В новом пансионе, куда переселилась Лиза по совету Ленселе, снимала квартиру французская писательница по имени Кларанс. Имя, скорее всего, вымышленное. Уж больно оно “говорящее”. Кларанс — это от “claire”. По-русски “ясность”.
Не первой молодости, хромоножка, Кларанс тем не менее была чрезвычайно живой, привлекательной и очень сексуальной особой. На ее квартире собиралась парижская художественная богема. В основном это были французы и русские.

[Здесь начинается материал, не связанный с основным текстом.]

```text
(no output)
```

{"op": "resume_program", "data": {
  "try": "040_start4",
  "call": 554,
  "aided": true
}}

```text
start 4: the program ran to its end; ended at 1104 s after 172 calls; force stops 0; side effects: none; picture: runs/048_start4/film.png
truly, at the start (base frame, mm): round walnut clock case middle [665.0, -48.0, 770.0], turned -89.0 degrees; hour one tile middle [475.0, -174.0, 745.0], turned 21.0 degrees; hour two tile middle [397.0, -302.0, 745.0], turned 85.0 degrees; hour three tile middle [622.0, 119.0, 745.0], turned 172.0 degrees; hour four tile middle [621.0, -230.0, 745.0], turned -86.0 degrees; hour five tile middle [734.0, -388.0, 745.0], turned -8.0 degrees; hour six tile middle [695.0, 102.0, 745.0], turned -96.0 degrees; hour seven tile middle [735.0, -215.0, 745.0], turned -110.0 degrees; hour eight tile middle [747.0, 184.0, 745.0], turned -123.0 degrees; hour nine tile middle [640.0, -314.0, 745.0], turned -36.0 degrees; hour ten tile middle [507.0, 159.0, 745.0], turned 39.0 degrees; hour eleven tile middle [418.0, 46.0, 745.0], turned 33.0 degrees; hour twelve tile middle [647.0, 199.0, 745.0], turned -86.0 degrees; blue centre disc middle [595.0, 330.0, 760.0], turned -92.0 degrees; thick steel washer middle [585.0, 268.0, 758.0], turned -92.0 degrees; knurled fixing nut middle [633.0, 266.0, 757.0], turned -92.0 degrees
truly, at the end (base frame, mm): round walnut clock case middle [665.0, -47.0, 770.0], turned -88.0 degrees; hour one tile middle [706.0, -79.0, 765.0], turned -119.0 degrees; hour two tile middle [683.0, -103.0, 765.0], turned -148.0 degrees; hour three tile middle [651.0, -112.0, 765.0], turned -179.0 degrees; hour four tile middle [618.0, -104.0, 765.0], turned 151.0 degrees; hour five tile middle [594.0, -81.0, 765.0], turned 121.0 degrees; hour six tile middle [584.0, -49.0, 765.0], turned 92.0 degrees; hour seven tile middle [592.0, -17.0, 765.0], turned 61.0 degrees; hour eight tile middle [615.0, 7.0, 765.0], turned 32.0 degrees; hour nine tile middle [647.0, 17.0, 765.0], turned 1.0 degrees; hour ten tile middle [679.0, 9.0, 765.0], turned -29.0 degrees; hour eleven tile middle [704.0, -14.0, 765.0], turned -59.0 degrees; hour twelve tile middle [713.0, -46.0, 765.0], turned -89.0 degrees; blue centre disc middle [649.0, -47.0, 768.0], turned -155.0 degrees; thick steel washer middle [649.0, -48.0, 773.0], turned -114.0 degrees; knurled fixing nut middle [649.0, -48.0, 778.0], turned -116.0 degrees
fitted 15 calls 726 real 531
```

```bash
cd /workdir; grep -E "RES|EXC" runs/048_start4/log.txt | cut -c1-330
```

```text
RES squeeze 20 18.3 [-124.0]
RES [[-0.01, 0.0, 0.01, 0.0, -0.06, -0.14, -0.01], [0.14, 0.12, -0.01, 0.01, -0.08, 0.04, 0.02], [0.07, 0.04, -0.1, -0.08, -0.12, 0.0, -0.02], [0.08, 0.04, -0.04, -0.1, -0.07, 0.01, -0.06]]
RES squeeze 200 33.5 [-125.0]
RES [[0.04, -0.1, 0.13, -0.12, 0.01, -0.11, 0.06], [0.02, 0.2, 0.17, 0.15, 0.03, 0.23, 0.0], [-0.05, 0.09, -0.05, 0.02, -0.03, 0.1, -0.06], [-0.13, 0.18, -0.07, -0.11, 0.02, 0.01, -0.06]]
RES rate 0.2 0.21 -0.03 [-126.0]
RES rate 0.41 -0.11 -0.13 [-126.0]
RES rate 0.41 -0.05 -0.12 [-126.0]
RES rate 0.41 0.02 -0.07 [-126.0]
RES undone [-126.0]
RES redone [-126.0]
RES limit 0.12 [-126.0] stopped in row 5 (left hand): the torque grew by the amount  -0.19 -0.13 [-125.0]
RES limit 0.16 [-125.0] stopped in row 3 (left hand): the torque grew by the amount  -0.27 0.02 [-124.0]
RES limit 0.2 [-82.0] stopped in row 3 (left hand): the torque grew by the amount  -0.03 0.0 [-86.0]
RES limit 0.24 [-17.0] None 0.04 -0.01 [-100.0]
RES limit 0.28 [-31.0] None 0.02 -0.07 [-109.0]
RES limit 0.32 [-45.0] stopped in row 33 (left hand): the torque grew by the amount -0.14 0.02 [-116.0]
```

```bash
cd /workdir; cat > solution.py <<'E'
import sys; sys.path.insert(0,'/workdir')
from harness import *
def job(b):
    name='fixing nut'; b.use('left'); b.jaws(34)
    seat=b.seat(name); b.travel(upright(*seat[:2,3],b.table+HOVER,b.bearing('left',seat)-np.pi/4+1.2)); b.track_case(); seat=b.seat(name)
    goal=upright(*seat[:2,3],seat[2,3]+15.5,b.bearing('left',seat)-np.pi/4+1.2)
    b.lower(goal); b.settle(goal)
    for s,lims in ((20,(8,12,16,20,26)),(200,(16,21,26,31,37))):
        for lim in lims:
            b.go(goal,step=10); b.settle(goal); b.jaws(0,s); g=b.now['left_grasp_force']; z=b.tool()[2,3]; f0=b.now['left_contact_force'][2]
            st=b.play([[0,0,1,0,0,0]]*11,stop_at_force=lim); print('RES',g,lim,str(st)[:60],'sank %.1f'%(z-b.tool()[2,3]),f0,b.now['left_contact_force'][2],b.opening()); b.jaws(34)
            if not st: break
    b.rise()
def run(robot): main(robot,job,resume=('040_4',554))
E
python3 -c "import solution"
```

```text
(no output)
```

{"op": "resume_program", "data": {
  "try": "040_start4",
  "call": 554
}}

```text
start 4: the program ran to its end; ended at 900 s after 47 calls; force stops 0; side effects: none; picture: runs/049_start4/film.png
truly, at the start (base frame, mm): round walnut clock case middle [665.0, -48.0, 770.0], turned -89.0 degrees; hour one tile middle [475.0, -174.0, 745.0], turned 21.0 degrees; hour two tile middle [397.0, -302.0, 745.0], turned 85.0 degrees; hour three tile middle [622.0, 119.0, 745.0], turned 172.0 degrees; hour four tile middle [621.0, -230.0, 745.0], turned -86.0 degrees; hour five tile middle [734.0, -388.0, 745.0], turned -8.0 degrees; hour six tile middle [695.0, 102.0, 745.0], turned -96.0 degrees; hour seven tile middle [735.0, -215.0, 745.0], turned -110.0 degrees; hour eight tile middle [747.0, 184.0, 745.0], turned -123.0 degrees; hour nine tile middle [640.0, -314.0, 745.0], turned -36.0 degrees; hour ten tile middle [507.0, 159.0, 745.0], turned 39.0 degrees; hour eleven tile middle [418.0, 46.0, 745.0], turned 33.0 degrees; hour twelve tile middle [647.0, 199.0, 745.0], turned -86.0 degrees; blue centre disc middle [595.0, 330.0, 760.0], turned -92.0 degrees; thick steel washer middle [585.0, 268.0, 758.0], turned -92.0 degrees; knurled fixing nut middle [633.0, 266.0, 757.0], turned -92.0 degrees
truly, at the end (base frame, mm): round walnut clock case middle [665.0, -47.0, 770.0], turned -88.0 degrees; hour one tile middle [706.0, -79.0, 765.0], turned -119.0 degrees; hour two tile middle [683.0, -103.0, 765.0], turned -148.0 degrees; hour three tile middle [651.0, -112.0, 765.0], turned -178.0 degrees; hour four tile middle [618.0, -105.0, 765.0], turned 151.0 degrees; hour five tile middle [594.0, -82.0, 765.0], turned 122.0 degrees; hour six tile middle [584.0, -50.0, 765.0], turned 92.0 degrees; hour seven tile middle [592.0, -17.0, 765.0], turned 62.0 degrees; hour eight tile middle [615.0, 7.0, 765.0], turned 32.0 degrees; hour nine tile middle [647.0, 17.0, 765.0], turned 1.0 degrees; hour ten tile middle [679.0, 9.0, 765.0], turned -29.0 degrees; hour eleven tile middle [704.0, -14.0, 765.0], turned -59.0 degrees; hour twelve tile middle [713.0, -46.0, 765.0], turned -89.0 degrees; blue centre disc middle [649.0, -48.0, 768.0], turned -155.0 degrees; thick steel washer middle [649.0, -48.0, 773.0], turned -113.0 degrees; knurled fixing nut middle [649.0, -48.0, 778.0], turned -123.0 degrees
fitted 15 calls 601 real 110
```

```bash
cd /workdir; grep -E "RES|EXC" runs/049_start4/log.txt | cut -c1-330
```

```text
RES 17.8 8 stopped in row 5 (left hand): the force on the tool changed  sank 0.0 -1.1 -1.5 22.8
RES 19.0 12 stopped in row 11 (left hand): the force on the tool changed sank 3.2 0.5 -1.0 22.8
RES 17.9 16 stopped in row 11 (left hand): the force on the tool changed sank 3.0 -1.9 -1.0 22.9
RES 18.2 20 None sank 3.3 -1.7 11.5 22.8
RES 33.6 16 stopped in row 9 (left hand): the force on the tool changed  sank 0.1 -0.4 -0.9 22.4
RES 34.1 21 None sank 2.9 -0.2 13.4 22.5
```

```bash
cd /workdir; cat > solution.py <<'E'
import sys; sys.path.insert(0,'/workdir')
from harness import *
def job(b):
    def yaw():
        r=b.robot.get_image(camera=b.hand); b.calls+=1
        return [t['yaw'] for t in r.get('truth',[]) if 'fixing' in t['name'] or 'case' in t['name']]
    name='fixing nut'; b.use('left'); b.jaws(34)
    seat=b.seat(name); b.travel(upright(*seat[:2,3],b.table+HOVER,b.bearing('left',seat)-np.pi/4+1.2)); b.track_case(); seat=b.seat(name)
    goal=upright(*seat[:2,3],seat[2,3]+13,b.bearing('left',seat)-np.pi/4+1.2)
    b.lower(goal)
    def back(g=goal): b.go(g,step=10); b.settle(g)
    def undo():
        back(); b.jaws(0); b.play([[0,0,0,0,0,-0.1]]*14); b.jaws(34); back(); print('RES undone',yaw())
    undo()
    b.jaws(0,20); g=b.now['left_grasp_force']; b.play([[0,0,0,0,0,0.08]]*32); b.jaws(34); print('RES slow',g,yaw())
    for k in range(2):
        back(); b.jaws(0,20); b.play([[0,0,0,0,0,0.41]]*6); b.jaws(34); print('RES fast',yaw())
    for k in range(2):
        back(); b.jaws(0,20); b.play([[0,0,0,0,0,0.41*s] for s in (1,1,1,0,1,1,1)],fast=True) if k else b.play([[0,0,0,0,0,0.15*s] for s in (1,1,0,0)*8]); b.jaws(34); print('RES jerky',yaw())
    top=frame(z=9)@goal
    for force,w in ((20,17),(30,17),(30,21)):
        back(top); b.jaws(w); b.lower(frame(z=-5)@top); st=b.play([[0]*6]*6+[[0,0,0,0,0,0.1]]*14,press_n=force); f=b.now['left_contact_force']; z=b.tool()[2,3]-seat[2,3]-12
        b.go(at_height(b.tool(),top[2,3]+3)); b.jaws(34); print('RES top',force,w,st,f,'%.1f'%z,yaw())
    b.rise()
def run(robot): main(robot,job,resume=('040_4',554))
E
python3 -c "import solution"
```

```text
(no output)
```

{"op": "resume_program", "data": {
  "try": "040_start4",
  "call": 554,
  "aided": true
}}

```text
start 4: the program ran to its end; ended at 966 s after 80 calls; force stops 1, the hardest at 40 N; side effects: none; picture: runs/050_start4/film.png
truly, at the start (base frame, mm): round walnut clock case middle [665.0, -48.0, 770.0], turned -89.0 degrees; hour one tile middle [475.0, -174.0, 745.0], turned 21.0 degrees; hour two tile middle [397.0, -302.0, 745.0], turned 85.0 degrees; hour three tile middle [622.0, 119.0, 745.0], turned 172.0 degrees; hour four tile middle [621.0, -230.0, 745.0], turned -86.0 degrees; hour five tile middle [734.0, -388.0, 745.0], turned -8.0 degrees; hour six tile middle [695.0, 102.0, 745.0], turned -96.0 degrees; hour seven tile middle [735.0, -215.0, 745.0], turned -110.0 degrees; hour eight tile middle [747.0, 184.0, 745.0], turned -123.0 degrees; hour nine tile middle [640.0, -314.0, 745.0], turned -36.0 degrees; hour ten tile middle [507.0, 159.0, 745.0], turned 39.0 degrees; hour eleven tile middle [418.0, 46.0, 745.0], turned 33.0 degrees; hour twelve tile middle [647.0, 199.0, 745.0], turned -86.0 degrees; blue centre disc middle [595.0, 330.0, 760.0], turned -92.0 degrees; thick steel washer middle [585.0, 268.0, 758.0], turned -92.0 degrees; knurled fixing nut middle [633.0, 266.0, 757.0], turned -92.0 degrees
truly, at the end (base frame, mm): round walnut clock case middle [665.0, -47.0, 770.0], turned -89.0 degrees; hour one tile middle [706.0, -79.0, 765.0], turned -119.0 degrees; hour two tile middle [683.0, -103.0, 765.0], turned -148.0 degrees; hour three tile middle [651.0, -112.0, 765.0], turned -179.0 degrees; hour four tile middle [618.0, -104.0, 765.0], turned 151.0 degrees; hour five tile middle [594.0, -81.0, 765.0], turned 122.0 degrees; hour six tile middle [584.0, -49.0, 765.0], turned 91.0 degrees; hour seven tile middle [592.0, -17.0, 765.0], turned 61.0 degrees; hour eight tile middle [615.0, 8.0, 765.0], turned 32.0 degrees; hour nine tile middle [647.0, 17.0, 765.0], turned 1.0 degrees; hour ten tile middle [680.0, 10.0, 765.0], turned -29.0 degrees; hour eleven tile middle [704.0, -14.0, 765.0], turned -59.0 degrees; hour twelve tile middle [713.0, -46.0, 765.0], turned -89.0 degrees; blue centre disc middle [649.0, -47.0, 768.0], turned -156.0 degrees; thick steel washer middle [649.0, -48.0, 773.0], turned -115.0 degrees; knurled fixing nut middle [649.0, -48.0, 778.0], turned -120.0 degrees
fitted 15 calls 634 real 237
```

Кларанс когда-то писала серьезные книги, но со временем поняла, что зарабатывать можно только бульварными романами. Возможно, один из ее романов Лиза и читала однажды, купив его начало у мальчишки-газетчика. Другой роман Кларанс не без смущения дала ей почитать хозяйка пансиона, пожилая madame Tessier. Роман чуть не вогнал девушку в краску.
Действительно, права madame Tessier, с той только разницей, что такие романы одинаково “чересчур” и для женщины, и для мужчины. Это был такой откровенно-сладострастный роман, какого я никогда еще не читывала. Тут были и “гибкие тела”, и “надушенные юбки”, и “оргия ночи”, и le sang chaud de la luxure[53]. Смелая и откровенная фантазия, но без таланта Зола[54].
Кларанс захотела познакомиться с новой русской, и madame Tessier привела Лизу на ее вечеринку. Кларанс сразу очаровала Дьяконову.
Кларанс была интересная особа, начиная с внешности… Короткие черные завитые волосы обрамляли ее бледное лицо с правильными чертами и блестящими темными глазами; черные, как бархатные, брови оттеняли белый лоб. Ее хрупкая, тонкая фигурка, несмотря на физический недостаток, отличалась необычайной подвижностью… Черное платье фасона Tailleur[55], безукоризненной простоты и изящества, сидело на ней ловко, и вся она казалась какой-то оригинальной, живой картиной, откуда-то зашедшей в эту гостиную.